Fritzi Haberlandt|© Matthias Bothor

Fritzi Haberlandt, geboren 1975, studierte an der Hochschule für Schauspielkunst „Ernst Busch“ in Berlin. Bereits zu dieser Zeit arbeitete sie mit Robert Wilson zusammen (1997-1999). Von 2000 bis 2005 war sie festes Ensemblemitglied am Thalia Theater in Hamburg. Die Zeitschrift „Theater heute“ zeichnete sie für ihre Rollen an diesem Haus gleich zwei Mal hintereinander als Nachwuchsschauspielerin des Jahres aus (2000/2001). 2006 wechselte sie zum Berliner Maxim Gorki Theater unter der Intendanz von Armin Petras. Sie arbeitete außerdem mit Jan Bosse, Andreas Kriegenburg und Christoph Schlingensief.
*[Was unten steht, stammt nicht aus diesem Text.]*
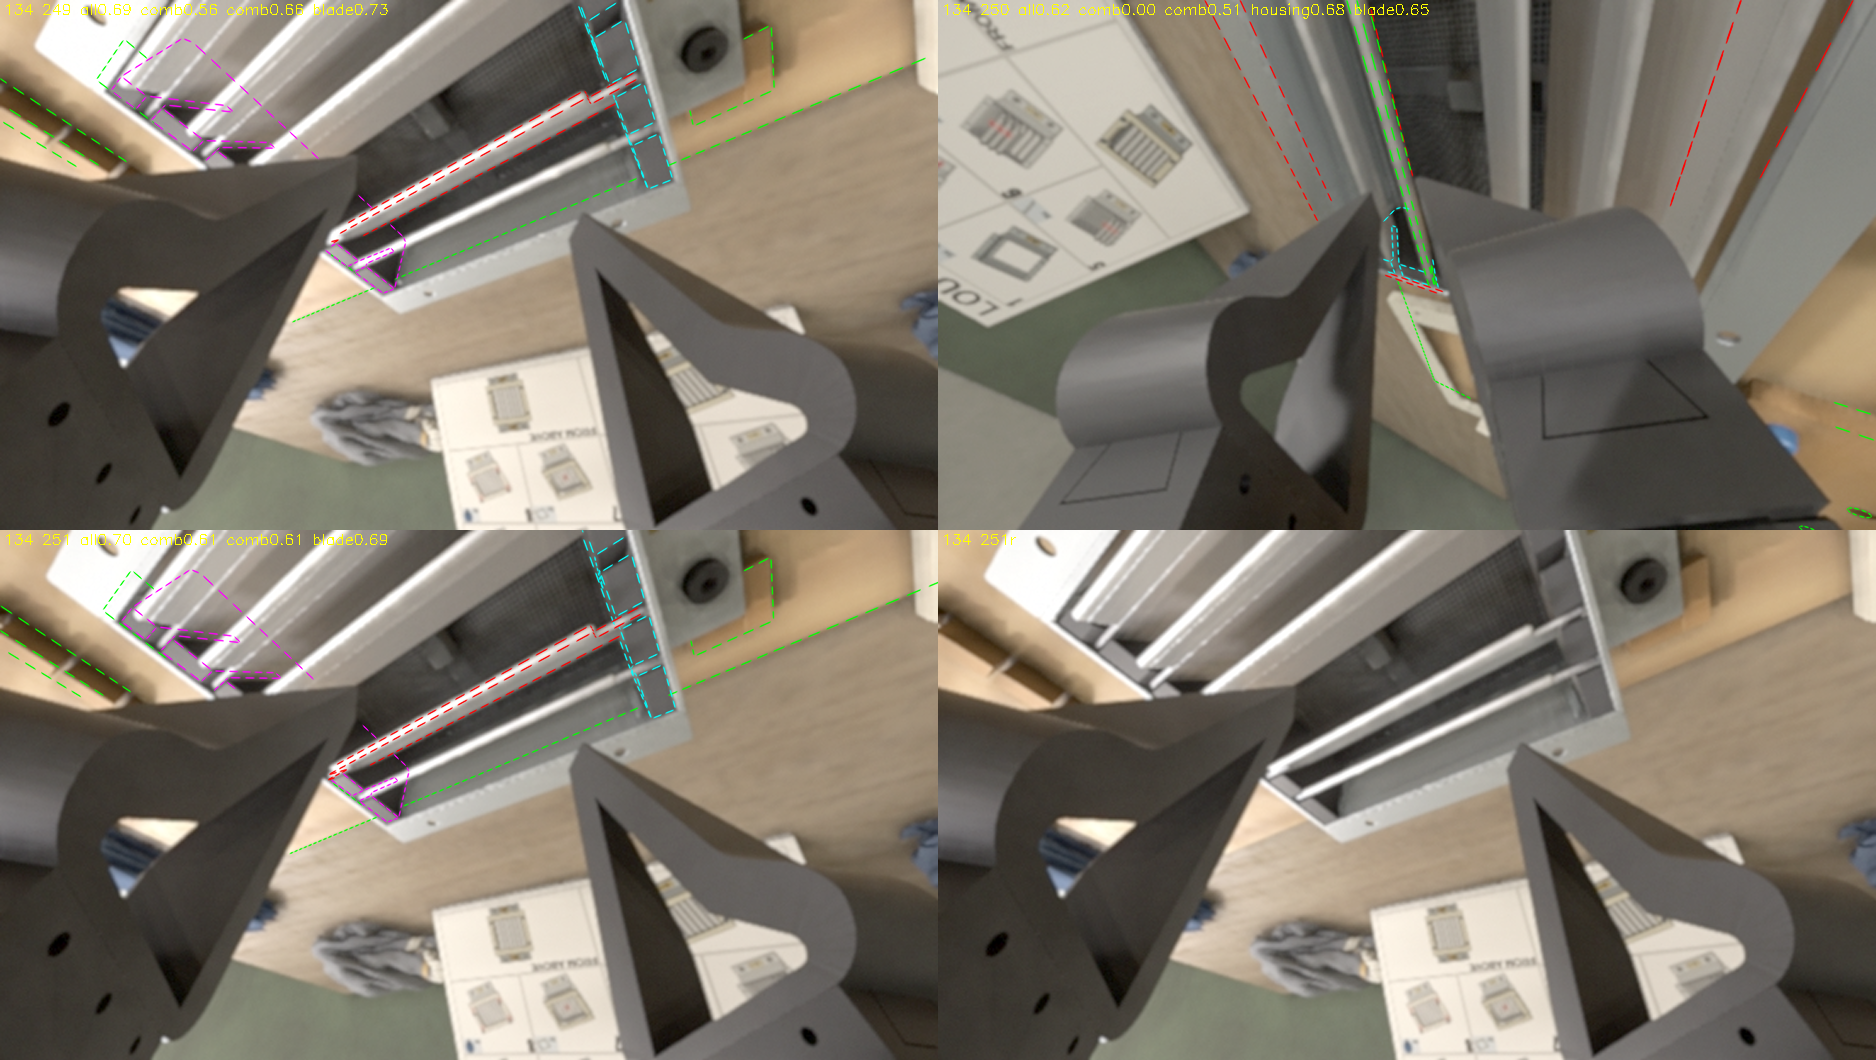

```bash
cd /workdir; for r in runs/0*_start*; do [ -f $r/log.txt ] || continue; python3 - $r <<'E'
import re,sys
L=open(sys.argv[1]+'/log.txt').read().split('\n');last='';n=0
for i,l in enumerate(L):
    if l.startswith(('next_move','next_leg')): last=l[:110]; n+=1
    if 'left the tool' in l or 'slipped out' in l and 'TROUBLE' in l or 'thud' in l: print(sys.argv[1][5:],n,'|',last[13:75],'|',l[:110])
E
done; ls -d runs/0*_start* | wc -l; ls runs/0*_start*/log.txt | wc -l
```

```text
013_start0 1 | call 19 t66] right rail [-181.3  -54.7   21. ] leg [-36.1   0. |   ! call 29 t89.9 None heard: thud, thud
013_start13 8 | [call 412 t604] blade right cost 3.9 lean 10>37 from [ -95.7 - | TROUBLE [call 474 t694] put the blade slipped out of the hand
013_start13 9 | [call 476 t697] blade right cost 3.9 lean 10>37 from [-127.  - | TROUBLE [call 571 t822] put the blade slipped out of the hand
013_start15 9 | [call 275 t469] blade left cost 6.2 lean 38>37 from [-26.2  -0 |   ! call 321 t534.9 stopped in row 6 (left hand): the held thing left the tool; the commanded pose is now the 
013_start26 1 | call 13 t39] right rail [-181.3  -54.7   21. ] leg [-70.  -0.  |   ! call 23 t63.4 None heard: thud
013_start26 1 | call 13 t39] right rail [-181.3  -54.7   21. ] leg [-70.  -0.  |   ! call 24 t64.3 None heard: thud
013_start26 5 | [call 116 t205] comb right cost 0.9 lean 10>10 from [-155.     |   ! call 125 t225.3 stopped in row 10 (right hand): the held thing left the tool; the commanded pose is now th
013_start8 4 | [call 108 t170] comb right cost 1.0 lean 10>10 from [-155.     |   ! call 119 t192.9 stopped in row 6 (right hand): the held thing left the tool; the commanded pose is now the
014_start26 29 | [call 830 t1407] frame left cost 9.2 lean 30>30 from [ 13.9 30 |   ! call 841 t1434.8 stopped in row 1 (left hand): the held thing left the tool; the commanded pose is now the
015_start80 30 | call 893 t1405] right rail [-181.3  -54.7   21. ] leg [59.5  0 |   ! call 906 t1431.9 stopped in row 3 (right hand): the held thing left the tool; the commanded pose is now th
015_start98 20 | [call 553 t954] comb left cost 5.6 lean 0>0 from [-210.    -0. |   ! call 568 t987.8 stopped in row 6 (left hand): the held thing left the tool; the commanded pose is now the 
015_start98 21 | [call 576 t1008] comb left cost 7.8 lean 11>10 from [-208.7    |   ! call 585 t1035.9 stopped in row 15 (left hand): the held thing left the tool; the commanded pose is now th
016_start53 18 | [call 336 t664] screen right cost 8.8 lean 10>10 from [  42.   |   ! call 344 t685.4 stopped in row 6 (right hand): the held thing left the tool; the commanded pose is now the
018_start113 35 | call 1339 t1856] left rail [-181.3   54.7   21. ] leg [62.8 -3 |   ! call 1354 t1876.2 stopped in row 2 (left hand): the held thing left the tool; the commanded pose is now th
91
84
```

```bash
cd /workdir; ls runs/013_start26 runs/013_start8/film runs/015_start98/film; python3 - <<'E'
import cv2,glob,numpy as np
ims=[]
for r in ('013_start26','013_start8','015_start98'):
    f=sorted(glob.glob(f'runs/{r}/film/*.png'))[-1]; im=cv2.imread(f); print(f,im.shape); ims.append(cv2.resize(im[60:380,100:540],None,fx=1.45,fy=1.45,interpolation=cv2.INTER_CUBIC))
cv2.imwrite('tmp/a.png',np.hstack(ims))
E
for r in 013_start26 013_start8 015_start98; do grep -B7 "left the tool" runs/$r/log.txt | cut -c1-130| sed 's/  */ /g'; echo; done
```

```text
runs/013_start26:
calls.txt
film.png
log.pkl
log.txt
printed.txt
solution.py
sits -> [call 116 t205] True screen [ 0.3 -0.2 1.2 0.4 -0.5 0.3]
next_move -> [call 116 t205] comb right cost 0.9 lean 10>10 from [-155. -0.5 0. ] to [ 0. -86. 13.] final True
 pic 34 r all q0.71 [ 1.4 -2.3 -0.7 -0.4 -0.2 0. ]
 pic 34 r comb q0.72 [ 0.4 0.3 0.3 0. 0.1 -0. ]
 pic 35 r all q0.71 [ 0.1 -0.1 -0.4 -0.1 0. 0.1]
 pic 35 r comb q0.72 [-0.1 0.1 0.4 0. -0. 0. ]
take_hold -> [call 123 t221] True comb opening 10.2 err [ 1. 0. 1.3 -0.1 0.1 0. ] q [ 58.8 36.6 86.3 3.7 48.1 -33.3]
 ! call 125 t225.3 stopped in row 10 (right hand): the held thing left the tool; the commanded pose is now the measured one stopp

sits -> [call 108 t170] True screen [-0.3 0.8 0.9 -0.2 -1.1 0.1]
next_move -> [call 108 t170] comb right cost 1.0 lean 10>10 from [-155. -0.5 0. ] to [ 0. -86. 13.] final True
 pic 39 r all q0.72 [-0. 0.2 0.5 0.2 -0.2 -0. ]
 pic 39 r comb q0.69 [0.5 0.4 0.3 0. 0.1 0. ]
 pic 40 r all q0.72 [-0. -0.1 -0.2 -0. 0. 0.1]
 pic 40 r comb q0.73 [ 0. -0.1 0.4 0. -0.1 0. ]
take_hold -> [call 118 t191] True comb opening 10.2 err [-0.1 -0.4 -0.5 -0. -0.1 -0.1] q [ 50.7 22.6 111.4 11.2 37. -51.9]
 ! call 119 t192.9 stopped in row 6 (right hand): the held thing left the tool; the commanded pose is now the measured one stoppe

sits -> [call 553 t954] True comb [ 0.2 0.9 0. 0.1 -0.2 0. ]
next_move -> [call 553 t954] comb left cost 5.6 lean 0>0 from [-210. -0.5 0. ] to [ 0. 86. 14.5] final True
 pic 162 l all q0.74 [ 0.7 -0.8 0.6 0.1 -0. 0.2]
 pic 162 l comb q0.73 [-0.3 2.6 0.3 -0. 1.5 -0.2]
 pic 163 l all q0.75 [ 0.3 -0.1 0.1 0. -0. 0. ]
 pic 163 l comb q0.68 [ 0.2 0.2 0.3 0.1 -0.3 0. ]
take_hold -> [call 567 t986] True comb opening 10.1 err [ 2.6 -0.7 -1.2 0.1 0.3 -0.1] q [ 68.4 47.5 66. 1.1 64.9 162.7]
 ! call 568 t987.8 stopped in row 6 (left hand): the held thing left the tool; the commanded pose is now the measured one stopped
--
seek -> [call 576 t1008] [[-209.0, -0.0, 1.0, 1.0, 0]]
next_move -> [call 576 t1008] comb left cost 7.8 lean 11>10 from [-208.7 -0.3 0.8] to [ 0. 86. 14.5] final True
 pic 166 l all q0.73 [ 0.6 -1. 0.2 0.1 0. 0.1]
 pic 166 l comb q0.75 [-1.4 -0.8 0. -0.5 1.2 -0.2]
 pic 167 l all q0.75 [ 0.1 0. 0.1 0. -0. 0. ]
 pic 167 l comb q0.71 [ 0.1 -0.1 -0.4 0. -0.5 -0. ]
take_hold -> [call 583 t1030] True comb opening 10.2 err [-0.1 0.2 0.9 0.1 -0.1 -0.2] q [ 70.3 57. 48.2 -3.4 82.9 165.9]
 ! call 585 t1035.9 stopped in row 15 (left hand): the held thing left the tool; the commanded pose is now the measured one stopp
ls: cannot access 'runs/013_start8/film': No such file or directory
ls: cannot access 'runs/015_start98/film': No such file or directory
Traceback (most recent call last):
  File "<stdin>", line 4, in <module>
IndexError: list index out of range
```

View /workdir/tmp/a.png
Erstmals im Film trat Fritzi Haberlandt in Egon Günthers Die Braut (1999) auf. Wenig später spielte sie eine Hauptrolle in der Ingrid-Noll-Verfilmung Kalt ist der Abendhauch (2000) von Rainer Kaufmann, dafür wurde sie 2001 mit dem Bayerischen Filmpreis als beste Nachwuchsdarstellerin ausgezeichnet. Den Deutschen Filmpreis gewann sie 2004 als beste Nebendarstellerin in Hendrik Handloegtens Liegen lernen (2003). Außerdem spielte sie in Lars Büchels Erbsen auf halb 6 (2004), der Judith-Hermann-Verfilmung Nicht als Gespenster (2006) von Martin Gypkens, Andreas Kleinerts Freischwimmer (2007) Für ihre herausragende komödiantische Leistung in Markus Sehrs Eine Insel namens Udo (2011) gewann sie 2012 den Ernst-Lubitsch-Preis. An der Seite von Mario Adorf spielte sie in diesem Jahr die Hauptrolle in Lola Randls Die Libelle und das Nashorn (2012). Sie ist außerdem regelmäßig in großen Fernsehrollen zu sehen, zum Beispiel im „Tatort“ oder in „Polizeiruf 110“. Aktuell spielt Fritzi Haberlandt am Schauspielhaus Stuttgart und am Deutschen Theater Berlin.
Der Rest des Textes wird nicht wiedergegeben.